Liver function tests (ALT, i.e. alanine amino transferase) should be done on all patients when nevirapine is started and also should be checked if a patient on efavirenz or nevirapine develops a rash or symptoms of hepatitis.

Hepatitis is usually caused by nevirapine.

Note
Nevirapine causes asymptomatic hepatitis in 10% and clinical hepatitis in 1% of patients. Nevirapine plus TB treatment increases the risk of severe rash and hepatitis. d4T and co-trimoxazole may also cause hepatitis with raised enzymes. Nucleoside reverse transcriptase inhibitors may cause a fatty liver (steatosis).

4-43 What are the clinical signs of hepatitis?

Hepatitis may be clinical (nausea, loss of appetite, jaundice, enlarged liver, itching and abdominal pain) or asymptomatic (when it is diagnosed by finding raised liver enzymes in the blood without any clinical signs of hepatitis). An ALT level above three times normal (normal below 40 iu/l) indicates an increased risk of hepatitis.

Note
Liver damage can be severe and permanent, but rarely fatal.

4-44 What is the management of a patient with hepatitis?

Patients with asymptomatic hepatitis and only mildly raised liver enzymes (up to five times normal) can be followed clinically without stopping the drugs. The hepatitis usually resolves. Using a low dose of nevirapine (200 mg daily) for the first two weeks lowers the risk of hepatitis (and rash).

Patients with clinical hepatitis or asymptomatic hepatitis with markedly raised liver enzymes should be urgently referred to an antiretroviral clinic where stopping all treatment may be considered.

4-45 Is anaemia a common problem with antiretroviral drugs?

Anaemia (Hb below 10 g/dl) is seen in few patients receiving AZT. These patients may appear pale and feel weak and dizzy. Anaemia is usually mild and the AZT need not be stopped.

A haemoglobin level and differential count or full blood count should be done when AZT is started and should be repeated at four weeks, eight weeks, 12 weeks and 24 weeks. Patients with a haemoglobin level below 8 g/dl due to AZT should have the AZT dose reduced or should swap the AZT for another NRTI.

Anaemia is a side effect of AZT.

Note
With severe anaemia (haemoglobin less than 6.5 g/dl) it is important to stop AZT and replace with TDF. A blood transfusion may be needed.
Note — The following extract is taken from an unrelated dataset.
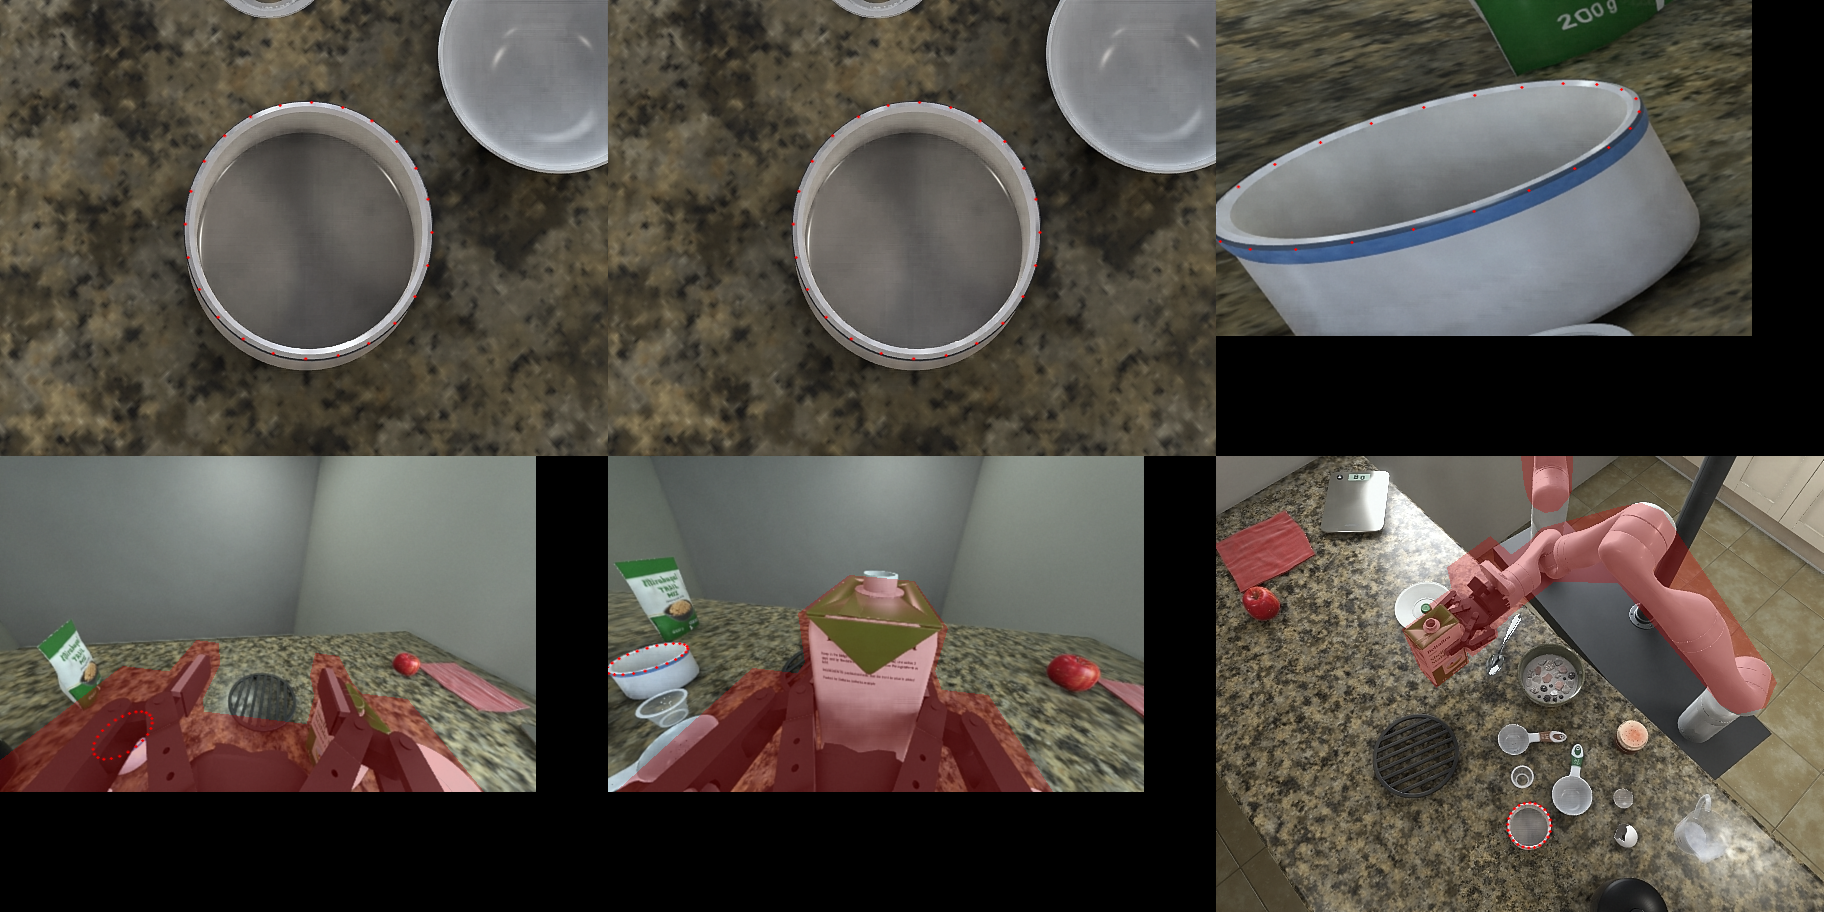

Patients with an Hb between 6.5 and 8 g/dl should be closely followed. The AZT dose can be reduced to 200mg twice daily. AZT also causes neutropenia but does not lower the platelet count.

4-46 What is peripheral neuropathy?

This is a problem which affects the peripheral nerves, especially in the legs. It presents with pain, numbness and abnormal sensation in a ‘glove and stocking’ distribution. Most patients with peripheral neuropathy present with painful feet at night.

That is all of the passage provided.